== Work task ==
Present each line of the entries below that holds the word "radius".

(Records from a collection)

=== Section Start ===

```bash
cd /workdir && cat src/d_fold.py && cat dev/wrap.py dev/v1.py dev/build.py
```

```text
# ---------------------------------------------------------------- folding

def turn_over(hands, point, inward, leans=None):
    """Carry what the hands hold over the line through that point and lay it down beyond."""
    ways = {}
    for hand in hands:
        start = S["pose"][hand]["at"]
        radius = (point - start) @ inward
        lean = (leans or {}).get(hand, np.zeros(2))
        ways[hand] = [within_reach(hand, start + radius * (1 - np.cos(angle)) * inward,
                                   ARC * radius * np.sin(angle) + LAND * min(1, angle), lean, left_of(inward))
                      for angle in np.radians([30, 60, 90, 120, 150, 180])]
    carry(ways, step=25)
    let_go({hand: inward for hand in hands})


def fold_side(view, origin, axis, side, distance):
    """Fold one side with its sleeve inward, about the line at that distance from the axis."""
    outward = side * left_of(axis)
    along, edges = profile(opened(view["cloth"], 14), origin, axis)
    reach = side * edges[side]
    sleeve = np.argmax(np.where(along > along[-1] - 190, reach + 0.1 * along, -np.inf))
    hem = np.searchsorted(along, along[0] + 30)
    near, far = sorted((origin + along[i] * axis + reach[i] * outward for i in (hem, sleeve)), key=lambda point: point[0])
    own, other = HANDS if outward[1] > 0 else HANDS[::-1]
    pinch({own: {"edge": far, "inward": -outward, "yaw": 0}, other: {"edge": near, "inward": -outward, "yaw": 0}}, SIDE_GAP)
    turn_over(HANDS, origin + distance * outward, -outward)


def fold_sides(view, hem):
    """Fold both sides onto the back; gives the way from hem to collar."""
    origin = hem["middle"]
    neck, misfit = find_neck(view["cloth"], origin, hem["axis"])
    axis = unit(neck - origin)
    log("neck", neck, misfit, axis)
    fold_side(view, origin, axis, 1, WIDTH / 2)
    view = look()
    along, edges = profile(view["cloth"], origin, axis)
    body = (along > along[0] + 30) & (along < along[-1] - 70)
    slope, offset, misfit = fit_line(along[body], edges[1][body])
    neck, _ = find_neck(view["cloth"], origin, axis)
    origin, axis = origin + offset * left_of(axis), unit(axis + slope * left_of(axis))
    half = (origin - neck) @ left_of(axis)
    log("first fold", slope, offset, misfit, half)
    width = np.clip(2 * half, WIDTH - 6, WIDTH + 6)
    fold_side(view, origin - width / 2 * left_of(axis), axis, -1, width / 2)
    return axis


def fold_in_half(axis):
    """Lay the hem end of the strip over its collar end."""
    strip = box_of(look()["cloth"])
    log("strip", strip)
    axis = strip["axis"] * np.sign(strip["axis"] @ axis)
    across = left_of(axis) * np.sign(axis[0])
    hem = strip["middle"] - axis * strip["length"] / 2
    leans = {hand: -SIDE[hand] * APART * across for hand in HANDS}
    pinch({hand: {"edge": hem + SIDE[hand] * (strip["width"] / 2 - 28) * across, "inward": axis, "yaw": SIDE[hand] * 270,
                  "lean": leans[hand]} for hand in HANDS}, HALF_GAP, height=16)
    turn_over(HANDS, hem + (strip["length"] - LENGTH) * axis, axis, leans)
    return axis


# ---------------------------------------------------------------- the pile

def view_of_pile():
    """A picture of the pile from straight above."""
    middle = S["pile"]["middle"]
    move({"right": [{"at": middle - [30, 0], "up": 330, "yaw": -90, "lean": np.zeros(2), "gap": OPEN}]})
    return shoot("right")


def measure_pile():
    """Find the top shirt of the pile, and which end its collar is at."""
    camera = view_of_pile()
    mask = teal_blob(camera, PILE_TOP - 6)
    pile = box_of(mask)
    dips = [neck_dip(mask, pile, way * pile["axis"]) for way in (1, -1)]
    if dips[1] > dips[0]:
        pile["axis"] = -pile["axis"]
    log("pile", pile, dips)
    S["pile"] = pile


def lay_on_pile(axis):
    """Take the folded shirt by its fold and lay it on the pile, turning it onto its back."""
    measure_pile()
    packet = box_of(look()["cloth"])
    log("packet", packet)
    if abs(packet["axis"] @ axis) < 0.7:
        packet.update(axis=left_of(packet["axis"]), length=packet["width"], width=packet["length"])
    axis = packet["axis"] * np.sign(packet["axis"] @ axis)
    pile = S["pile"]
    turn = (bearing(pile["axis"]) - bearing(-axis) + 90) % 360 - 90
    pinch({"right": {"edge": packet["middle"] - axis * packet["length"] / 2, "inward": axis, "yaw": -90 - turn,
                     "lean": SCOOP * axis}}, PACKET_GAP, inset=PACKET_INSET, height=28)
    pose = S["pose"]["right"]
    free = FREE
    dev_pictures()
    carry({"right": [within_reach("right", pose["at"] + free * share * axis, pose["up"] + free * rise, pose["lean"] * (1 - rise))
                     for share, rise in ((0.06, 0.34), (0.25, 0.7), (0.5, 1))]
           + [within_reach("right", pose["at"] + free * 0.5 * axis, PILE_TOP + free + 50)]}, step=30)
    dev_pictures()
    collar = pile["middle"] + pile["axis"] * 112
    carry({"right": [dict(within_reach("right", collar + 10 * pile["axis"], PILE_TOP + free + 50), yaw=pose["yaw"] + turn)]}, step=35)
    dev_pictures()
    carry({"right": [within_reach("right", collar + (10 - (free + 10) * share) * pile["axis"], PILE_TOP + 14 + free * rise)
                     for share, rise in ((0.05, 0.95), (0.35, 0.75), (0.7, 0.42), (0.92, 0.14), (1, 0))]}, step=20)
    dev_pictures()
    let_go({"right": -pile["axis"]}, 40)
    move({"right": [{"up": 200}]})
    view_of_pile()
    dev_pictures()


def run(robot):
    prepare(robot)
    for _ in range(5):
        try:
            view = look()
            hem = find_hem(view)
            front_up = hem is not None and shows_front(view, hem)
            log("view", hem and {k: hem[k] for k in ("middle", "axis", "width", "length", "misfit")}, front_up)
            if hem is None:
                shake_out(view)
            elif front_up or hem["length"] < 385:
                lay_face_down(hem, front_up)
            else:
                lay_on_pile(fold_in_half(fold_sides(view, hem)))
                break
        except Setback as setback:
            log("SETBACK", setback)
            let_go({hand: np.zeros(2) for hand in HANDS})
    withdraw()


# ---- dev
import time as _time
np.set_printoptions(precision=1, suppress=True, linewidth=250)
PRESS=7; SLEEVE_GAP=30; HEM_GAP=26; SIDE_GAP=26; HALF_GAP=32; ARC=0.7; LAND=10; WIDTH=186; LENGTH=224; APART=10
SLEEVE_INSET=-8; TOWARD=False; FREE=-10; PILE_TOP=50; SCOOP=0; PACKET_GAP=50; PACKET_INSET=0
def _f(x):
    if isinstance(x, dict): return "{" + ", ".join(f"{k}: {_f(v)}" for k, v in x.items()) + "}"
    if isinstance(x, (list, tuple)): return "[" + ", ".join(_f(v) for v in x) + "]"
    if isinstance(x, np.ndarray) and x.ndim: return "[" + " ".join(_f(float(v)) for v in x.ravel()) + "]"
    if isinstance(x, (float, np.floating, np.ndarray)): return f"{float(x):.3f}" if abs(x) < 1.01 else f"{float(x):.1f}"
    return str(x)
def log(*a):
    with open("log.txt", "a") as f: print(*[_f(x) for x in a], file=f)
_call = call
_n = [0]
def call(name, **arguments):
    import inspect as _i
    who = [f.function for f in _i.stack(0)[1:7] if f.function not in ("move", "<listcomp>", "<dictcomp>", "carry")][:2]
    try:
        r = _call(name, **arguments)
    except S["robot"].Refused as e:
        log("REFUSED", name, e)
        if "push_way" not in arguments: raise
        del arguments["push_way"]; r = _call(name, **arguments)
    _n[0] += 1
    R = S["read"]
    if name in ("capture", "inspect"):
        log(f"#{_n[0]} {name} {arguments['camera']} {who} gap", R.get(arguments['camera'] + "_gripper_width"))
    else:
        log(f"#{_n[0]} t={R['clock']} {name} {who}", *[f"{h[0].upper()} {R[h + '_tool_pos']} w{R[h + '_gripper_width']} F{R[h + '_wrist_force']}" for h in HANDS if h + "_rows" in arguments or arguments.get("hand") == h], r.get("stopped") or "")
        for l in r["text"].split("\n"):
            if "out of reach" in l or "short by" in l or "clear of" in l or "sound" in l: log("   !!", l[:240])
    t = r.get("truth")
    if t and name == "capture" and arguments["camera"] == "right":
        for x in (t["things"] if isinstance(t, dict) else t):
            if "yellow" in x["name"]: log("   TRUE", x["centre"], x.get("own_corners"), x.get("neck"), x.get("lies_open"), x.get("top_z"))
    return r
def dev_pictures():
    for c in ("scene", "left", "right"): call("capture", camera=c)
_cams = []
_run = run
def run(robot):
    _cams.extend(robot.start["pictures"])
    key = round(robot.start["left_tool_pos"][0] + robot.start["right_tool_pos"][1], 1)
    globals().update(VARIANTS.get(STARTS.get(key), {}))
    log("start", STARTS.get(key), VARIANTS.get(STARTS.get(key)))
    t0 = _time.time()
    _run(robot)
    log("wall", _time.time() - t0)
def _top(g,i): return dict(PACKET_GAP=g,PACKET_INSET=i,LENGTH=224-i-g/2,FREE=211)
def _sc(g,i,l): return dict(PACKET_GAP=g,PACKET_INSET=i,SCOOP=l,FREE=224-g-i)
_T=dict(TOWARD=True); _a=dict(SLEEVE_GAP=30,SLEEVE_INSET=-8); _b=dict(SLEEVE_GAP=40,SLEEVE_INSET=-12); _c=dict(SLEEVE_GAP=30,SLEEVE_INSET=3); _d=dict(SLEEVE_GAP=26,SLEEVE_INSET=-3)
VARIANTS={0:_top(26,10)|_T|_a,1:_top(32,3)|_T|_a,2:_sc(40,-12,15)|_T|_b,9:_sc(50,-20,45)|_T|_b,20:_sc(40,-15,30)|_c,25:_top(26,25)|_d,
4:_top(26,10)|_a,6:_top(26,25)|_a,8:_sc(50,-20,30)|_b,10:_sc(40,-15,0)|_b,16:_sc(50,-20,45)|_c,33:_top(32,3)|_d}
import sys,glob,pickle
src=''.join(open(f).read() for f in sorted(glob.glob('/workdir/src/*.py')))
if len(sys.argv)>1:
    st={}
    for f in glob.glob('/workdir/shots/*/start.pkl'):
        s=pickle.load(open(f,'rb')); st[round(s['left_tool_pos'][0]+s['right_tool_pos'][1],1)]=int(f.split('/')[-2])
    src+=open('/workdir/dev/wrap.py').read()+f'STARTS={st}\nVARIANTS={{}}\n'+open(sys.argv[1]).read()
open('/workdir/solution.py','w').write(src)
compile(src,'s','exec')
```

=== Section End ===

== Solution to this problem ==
        radius = (point - start) @ inward
        ways[hand] = [within_reach(hand, start + radius * (1 - np.cos(angle)) * inward,
                                   ARC * radius * np.sin(angle) + LAND * min(1, angle), lean, left_of(inward))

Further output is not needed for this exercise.